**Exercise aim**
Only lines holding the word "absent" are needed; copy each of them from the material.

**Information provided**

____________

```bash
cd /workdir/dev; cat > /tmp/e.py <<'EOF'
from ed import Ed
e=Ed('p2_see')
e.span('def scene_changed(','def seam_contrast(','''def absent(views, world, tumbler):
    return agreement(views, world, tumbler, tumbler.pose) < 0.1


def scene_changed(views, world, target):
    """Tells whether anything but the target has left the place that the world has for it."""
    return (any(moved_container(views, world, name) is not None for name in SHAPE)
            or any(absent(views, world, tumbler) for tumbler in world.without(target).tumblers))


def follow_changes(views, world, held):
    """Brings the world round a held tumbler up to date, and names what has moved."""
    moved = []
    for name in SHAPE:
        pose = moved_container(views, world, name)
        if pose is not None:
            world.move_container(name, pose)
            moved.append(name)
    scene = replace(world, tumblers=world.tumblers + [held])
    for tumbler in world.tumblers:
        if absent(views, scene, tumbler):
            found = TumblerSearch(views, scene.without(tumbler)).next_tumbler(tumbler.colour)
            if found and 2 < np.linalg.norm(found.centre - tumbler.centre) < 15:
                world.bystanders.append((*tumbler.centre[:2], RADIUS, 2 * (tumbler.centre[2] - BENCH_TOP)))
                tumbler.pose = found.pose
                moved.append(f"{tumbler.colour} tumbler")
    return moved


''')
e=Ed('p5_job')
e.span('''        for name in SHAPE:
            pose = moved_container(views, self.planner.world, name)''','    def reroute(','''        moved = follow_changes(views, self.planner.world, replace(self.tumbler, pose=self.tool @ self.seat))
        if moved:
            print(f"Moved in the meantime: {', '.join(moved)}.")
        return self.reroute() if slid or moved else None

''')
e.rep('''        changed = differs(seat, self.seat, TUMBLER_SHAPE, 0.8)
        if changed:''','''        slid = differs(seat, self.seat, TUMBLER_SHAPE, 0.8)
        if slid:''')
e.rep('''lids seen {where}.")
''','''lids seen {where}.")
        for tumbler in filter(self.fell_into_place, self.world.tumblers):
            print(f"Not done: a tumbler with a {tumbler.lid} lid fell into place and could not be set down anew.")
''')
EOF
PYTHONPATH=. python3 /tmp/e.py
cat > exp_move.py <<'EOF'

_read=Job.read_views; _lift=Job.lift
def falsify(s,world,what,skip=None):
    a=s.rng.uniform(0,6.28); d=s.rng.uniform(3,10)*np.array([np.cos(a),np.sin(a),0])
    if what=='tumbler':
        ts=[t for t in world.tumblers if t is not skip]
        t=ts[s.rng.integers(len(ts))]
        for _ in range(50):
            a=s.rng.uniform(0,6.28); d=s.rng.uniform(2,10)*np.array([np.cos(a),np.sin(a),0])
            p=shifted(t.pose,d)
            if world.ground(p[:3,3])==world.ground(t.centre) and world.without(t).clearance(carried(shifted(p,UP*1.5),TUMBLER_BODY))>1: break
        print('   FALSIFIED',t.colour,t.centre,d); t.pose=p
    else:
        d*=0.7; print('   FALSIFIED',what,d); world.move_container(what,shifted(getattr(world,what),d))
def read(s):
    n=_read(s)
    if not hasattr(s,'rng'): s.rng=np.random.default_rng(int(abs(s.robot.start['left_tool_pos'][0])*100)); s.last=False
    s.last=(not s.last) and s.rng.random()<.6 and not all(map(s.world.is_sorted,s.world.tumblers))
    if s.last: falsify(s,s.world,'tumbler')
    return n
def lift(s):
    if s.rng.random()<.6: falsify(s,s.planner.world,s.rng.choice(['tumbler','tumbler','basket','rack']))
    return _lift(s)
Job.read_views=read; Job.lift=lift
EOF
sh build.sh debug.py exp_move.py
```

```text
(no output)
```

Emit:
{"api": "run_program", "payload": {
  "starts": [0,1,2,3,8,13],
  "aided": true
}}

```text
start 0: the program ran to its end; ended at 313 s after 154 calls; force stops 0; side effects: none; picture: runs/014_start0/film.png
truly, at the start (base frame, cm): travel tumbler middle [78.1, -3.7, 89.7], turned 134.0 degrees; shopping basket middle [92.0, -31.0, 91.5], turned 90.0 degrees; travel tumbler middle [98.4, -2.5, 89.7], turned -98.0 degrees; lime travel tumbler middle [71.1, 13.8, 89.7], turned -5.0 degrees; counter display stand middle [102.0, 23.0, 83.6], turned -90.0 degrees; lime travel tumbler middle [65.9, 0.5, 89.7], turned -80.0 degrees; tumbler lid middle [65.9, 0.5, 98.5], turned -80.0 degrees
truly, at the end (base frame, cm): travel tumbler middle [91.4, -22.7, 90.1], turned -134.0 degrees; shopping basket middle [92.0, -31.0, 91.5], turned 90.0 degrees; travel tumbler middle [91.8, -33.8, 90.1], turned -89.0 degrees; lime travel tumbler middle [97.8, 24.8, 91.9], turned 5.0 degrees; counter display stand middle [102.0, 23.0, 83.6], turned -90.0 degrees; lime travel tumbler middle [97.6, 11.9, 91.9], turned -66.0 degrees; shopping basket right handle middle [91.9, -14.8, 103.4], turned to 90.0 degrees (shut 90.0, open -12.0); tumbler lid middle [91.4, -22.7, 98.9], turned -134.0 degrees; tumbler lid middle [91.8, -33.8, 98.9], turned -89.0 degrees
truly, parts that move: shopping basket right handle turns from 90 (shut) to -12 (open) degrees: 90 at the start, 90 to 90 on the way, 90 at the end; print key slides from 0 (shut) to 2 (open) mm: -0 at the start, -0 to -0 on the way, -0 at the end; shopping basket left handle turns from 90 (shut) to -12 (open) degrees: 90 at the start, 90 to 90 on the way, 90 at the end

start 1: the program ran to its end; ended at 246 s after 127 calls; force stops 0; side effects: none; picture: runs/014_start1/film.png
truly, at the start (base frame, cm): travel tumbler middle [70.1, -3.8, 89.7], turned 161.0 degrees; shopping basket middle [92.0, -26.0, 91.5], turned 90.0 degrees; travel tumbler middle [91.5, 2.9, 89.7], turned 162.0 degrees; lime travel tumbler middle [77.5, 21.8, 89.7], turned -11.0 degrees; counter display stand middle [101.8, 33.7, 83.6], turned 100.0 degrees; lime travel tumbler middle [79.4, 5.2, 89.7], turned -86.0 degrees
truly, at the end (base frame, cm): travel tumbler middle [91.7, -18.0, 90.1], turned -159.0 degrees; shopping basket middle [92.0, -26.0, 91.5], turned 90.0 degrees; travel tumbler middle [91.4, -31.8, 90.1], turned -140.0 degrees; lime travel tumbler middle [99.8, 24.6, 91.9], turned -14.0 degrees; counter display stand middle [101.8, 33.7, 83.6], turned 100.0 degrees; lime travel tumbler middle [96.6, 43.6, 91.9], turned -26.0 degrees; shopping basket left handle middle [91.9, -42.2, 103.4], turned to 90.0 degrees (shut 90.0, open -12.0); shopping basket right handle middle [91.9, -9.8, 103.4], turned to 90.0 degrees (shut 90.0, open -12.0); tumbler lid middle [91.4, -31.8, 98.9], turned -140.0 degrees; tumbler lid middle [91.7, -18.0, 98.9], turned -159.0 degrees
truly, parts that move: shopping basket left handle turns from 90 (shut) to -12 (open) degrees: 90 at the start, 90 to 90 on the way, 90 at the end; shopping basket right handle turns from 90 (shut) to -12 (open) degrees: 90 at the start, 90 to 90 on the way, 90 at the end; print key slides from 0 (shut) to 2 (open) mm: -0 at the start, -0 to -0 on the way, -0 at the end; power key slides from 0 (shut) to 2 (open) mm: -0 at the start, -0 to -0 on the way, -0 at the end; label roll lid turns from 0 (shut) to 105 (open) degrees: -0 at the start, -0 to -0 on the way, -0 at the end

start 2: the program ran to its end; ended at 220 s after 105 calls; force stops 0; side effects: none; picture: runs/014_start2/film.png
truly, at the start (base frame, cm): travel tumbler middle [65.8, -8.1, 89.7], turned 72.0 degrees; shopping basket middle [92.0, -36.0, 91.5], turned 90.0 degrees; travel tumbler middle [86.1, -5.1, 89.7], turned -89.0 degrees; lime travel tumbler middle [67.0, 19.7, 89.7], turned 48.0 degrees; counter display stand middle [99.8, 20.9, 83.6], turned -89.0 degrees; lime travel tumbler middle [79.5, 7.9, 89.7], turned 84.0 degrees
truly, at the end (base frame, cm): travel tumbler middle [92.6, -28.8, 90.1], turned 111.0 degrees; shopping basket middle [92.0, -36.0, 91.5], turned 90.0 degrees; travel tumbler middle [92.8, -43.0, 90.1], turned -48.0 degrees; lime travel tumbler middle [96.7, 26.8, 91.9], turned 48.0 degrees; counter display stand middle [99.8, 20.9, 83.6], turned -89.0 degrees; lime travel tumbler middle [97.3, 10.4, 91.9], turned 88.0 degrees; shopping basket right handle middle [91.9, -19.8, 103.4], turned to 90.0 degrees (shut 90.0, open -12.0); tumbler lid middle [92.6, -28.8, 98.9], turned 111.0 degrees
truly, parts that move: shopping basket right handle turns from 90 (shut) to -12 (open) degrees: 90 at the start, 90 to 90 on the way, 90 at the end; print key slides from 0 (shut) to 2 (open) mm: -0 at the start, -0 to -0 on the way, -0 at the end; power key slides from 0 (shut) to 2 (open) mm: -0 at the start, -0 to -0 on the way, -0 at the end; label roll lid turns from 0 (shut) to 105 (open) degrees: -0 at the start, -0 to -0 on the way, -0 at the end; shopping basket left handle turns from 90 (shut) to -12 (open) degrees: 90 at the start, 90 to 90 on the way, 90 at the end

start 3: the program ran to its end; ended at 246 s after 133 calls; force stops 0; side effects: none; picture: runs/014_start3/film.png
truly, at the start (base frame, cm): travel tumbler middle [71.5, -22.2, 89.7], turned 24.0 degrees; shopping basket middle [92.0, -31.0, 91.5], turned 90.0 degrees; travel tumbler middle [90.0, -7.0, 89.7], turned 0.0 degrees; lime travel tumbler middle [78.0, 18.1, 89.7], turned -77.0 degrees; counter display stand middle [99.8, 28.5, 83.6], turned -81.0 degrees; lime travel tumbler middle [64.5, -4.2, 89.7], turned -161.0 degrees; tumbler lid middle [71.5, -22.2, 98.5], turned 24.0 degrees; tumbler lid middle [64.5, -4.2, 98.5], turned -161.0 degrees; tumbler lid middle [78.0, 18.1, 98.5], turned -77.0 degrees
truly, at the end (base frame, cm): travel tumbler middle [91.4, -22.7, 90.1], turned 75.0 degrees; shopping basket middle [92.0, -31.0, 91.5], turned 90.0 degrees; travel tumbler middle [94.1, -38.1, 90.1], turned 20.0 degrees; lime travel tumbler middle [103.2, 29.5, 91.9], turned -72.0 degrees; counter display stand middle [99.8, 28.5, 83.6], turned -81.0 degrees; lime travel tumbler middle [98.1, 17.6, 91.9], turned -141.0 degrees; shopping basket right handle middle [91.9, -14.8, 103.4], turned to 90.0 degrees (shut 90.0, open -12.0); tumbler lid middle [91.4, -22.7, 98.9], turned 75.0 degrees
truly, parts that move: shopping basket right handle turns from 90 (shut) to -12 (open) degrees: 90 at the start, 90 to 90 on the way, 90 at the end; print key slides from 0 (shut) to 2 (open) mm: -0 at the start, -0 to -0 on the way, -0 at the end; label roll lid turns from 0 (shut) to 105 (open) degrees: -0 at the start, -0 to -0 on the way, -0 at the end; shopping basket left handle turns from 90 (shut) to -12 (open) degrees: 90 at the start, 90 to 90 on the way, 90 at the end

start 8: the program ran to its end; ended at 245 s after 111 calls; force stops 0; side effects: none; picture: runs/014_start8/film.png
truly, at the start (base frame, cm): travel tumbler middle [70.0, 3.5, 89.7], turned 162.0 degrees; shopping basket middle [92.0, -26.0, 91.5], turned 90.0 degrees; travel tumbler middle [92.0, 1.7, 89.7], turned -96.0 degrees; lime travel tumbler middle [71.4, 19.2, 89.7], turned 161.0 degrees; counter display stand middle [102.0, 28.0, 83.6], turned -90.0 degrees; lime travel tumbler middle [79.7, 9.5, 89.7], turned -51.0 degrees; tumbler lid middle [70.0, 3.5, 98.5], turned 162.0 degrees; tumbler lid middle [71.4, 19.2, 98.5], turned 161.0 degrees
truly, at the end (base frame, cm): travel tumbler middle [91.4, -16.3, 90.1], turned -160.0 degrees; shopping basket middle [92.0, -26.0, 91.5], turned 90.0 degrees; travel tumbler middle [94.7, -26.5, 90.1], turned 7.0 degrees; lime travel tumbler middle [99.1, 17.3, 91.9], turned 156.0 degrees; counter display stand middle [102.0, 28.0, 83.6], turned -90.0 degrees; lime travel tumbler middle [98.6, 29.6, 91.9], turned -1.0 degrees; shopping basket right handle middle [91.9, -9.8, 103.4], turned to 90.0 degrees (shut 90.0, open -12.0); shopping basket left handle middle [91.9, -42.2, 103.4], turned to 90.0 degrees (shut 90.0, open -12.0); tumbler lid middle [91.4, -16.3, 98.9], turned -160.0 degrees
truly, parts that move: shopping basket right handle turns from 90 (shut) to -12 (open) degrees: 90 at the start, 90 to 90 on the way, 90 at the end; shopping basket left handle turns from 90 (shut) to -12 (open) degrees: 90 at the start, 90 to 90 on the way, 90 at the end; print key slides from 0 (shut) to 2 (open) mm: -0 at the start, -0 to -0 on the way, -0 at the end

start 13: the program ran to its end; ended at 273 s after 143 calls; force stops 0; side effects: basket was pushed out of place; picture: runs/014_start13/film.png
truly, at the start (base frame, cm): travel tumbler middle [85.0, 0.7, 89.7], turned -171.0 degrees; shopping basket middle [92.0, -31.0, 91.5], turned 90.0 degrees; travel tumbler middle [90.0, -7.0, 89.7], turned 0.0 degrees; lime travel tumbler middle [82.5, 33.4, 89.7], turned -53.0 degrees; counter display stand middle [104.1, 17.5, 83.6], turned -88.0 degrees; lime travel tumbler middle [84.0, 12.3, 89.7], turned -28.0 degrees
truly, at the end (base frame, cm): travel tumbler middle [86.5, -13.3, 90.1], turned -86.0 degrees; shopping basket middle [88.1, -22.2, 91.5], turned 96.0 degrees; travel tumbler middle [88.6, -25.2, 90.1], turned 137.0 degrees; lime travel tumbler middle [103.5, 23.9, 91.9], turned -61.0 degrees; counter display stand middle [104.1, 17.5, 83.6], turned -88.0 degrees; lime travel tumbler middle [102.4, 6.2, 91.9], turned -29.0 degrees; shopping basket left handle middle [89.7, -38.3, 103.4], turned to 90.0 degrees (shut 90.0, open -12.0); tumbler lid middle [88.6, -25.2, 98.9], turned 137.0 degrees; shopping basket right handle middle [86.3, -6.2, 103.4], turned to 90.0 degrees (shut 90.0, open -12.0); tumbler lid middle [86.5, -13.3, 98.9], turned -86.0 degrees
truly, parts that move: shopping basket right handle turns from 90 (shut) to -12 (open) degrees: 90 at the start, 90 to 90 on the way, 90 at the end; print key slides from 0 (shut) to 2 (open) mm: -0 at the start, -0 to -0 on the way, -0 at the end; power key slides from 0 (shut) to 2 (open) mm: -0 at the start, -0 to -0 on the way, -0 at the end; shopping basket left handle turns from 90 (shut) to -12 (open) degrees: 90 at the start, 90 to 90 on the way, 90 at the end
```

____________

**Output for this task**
e.span('def scene_changed(','def seam_contrast(','''def absent(views, world, tumbler):
            or any(absent(views, world, tumbler) for tumbler in world.without(target).tumblers))
        if absent(views, scene, tumbler):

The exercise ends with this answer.